In 1957, Pat Robertson - with help from his parents - bought an ailing television station in Portsmouth, Virginia and the Christian Broadcasting Network was born. Robertson took to the fledgling religious broadcasting industry like a duck to water. He used the traditional method of TV preachers, the appeal for donations, to good effect and his empire was off to a flying start.

His famous 700 Club, a chat and preach show was his first innovation and now has one million viewers. This was followed by the Family Channel and the Game Channel among others, under the umbrella of International Family Entertainment with $295 million (£195 million) dollars in revenue in 1995.
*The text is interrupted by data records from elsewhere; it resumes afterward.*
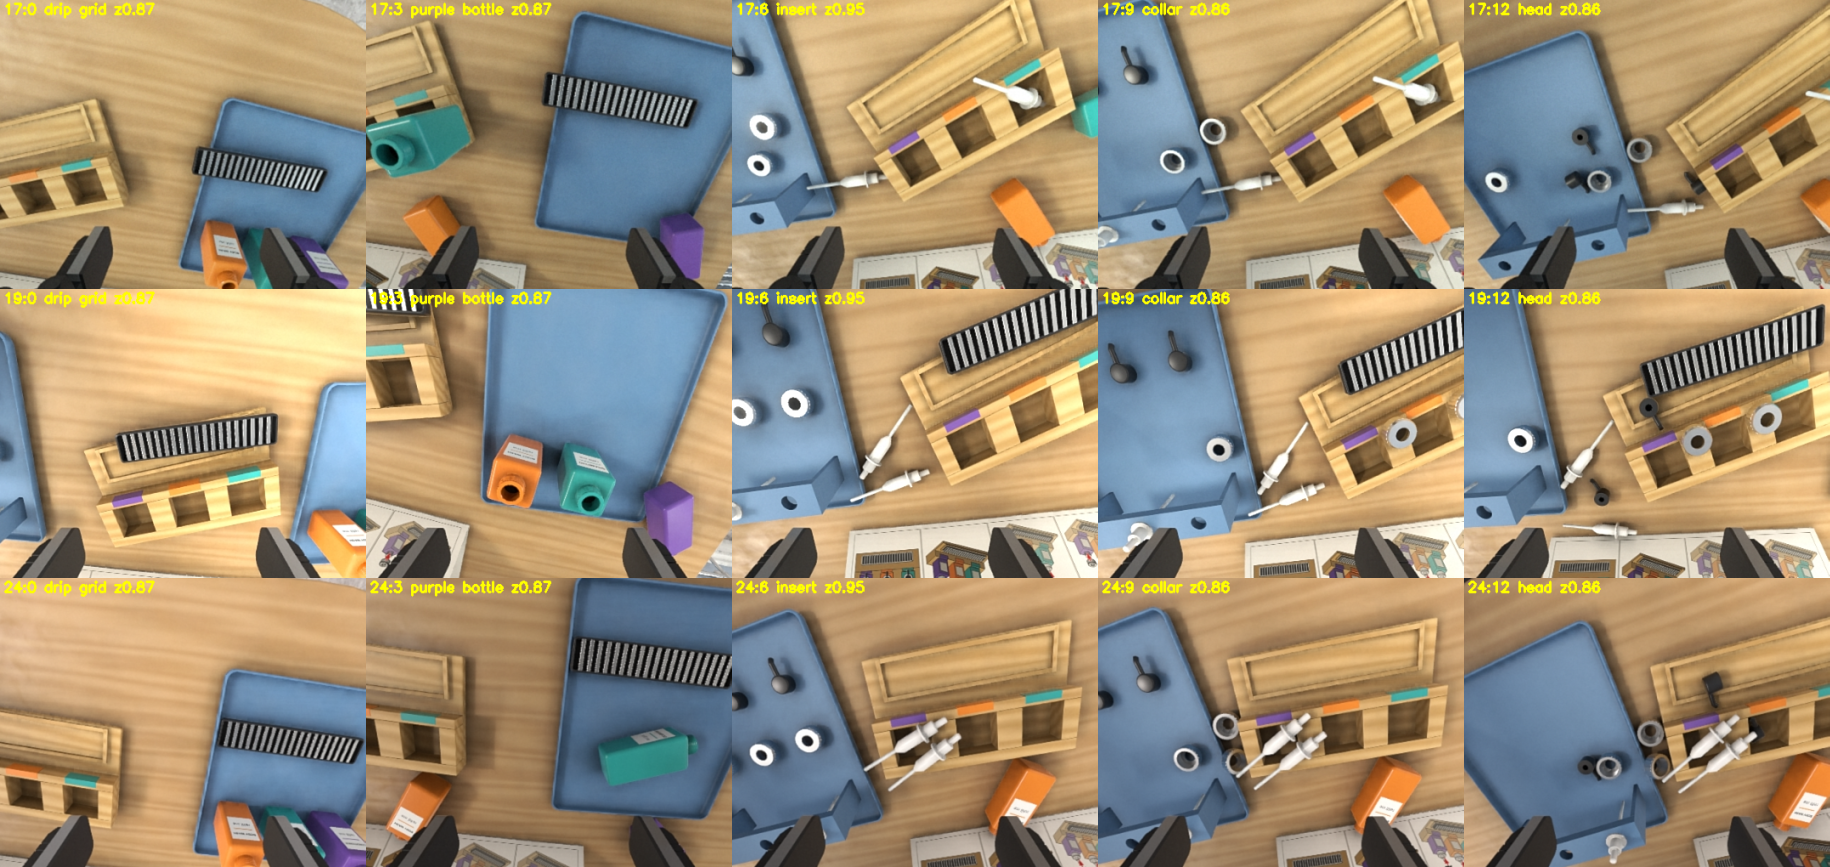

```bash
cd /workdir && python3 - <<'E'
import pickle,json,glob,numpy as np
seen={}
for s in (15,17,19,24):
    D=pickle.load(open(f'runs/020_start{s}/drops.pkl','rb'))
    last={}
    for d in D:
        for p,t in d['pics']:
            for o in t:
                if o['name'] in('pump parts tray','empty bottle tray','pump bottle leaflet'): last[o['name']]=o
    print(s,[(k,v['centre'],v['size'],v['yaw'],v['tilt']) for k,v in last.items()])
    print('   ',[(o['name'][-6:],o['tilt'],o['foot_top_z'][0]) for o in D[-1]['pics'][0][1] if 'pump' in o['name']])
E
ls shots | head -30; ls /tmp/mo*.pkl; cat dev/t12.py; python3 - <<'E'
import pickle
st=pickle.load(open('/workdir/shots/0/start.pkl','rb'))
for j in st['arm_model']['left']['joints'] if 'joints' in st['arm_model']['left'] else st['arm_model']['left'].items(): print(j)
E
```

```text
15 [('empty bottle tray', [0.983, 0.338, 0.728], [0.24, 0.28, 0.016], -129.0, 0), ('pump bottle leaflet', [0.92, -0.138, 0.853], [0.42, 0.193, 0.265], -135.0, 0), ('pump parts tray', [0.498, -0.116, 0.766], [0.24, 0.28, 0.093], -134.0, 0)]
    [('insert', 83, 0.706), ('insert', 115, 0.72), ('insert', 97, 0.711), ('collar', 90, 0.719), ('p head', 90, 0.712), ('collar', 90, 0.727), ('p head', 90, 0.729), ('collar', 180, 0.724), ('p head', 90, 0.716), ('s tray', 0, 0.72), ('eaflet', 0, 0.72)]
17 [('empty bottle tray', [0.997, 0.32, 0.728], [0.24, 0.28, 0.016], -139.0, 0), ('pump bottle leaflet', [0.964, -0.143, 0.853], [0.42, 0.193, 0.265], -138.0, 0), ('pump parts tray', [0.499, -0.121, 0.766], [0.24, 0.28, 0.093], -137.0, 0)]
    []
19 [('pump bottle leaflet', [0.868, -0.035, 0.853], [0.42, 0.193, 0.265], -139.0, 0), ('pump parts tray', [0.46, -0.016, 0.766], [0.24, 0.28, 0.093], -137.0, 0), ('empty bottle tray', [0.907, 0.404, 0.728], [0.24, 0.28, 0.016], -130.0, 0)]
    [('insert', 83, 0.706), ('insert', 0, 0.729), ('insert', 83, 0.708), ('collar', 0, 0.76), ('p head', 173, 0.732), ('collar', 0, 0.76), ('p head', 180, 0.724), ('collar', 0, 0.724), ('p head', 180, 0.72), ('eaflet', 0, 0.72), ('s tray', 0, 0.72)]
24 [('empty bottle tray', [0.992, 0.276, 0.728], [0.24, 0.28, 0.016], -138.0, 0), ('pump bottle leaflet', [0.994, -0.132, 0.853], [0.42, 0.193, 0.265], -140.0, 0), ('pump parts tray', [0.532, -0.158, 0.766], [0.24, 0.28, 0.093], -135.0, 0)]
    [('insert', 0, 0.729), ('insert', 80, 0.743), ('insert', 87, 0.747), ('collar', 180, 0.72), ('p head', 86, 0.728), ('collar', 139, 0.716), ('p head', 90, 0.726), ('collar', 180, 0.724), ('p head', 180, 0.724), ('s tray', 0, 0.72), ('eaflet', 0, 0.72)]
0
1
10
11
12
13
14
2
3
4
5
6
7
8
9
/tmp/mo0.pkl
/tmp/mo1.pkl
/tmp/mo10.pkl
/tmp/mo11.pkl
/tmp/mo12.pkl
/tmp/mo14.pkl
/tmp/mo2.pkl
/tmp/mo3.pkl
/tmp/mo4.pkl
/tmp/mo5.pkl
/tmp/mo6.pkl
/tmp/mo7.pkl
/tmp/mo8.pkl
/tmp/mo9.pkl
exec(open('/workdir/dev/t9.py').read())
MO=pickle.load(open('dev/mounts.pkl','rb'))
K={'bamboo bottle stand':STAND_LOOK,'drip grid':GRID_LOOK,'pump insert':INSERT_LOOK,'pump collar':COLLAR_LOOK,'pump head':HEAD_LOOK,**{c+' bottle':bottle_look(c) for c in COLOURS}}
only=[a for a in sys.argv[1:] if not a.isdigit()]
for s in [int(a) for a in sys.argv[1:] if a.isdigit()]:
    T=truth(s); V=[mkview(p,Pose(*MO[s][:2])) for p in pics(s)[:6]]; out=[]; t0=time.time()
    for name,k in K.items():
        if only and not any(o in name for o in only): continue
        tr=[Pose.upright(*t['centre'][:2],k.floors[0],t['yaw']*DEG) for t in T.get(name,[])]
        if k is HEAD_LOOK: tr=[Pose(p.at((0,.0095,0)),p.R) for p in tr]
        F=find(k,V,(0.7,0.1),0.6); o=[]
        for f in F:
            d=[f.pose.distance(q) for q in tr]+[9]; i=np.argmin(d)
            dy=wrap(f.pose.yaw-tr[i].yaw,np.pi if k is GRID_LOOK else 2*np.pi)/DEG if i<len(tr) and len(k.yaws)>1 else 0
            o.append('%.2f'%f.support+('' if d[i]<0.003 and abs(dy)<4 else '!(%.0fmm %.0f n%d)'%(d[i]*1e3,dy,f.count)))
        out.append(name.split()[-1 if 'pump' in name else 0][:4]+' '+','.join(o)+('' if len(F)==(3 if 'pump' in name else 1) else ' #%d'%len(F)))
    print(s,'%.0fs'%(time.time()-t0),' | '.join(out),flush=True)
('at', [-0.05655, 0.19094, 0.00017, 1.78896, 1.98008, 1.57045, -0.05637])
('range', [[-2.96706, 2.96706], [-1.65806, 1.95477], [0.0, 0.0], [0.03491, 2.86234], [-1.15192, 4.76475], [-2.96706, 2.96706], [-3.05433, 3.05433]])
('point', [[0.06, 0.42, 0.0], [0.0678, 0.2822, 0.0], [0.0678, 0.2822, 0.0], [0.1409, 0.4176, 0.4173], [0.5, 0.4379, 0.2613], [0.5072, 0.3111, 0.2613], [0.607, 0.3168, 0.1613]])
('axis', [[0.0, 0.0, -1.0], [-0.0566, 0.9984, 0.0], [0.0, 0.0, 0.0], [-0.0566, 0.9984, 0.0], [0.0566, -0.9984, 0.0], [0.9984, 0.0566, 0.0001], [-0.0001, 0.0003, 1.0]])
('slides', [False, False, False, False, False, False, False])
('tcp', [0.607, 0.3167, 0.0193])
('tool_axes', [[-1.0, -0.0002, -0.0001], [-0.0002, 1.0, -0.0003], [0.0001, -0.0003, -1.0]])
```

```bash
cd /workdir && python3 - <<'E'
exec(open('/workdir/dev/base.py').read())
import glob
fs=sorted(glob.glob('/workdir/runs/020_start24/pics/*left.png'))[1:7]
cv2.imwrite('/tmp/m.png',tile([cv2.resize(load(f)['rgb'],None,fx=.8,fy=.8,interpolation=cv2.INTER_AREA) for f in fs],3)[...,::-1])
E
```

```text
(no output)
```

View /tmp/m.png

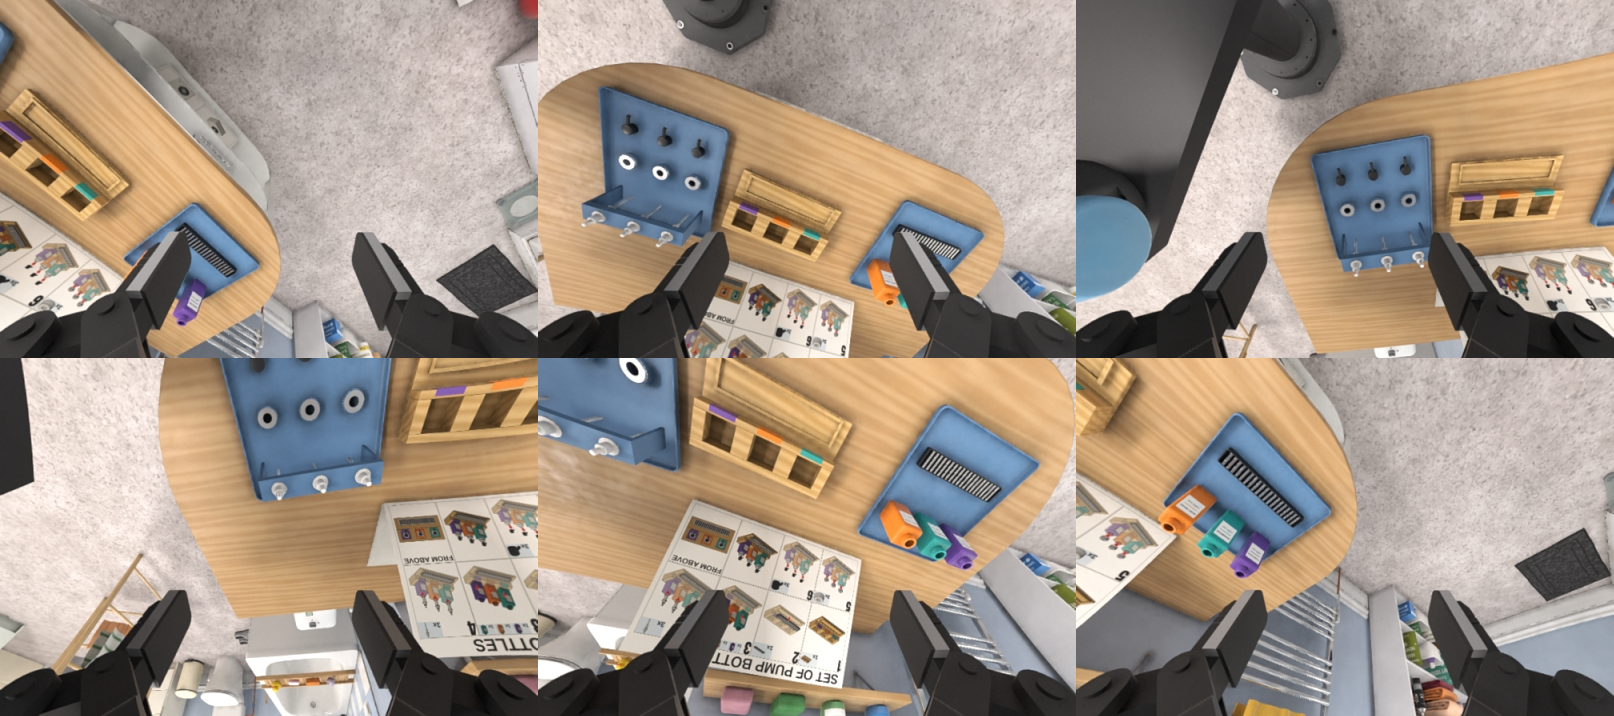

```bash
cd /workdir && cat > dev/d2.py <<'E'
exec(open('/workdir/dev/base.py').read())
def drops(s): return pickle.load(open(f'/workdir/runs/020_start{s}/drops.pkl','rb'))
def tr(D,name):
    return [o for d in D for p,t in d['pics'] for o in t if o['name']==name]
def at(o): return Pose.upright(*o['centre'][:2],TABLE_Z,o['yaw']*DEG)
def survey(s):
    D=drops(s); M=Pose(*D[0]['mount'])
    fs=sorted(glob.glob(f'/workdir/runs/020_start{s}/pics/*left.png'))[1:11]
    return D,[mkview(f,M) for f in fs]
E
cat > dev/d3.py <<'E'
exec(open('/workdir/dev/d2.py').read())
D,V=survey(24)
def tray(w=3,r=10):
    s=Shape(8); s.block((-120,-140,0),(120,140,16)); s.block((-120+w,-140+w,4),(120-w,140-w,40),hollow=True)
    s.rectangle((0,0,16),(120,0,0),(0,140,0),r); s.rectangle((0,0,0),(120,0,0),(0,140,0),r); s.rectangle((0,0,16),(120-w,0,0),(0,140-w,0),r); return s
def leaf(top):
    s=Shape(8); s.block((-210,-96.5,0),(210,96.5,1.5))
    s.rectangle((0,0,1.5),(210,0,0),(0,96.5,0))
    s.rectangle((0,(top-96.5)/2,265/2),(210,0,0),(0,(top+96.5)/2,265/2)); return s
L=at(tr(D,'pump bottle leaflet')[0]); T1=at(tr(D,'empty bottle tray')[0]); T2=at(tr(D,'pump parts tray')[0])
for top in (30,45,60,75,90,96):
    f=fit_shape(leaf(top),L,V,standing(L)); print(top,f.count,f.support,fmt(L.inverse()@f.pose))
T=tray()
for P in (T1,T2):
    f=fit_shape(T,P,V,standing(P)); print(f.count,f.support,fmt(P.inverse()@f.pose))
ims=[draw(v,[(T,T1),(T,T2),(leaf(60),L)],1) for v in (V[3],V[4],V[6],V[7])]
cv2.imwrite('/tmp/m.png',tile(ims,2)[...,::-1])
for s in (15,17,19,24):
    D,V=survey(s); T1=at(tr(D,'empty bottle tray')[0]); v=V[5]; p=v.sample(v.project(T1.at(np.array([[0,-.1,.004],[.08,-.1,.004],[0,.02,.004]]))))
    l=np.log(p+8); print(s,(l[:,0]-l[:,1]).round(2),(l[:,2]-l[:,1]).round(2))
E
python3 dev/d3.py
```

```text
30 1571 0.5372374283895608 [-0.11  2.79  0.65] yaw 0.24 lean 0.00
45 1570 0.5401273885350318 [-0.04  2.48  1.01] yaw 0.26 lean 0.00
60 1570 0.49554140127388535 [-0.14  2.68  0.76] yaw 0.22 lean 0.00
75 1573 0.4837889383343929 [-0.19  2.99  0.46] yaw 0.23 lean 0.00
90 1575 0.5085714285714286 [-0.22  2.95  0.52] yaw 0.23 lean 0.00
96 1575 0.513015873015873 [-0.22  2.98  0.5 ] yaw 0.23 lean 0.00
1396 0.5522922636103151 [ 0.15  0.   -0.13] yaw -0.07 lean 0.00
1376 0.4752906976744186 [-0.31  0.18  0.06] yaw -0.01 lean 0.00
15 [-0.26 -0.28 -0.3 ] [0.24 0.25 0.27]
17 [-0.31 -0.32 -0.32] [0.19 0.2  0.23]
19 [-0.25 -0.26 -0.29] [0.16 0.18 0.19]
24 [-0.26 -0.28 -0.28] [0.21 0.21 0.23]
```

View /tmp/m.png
But Robertson didn't stop with the media. In 1977, he founded Regent University which has 1,400 students enrolled in journalism, communication studies, law, divinity, counselling and education. He also runs American Centre for Law and Justice which has an annual budget of $12 million. And in 1988 he founded the organisation which most irritates liberals, the Christian Coalition, which, with 1.7 million members, gives him enormous political clout.

What Foege attempts to unravel is what makes Robertson tick in the business sense and his thesis is that, in the great American tradition, he gives the people what they want. Robertson quickly divined that a lot of Americans were uneasy about the fare being offered up by the national networks. They felt it was anti God, anti religious, anti family and anti American.

Robertson sandwiched his evangelical offering in between reruns of The Virginian, The Waltons and other such wholesome fair, and his audience lapped it up.

Roberstson has carefully juggled his dual role - mogul and messiah - and Foege attempts to come to grips with this dichotomy of the savvy businessman and the speaker in tongues in this well written book. Unfortunately, he falls just short of the mark.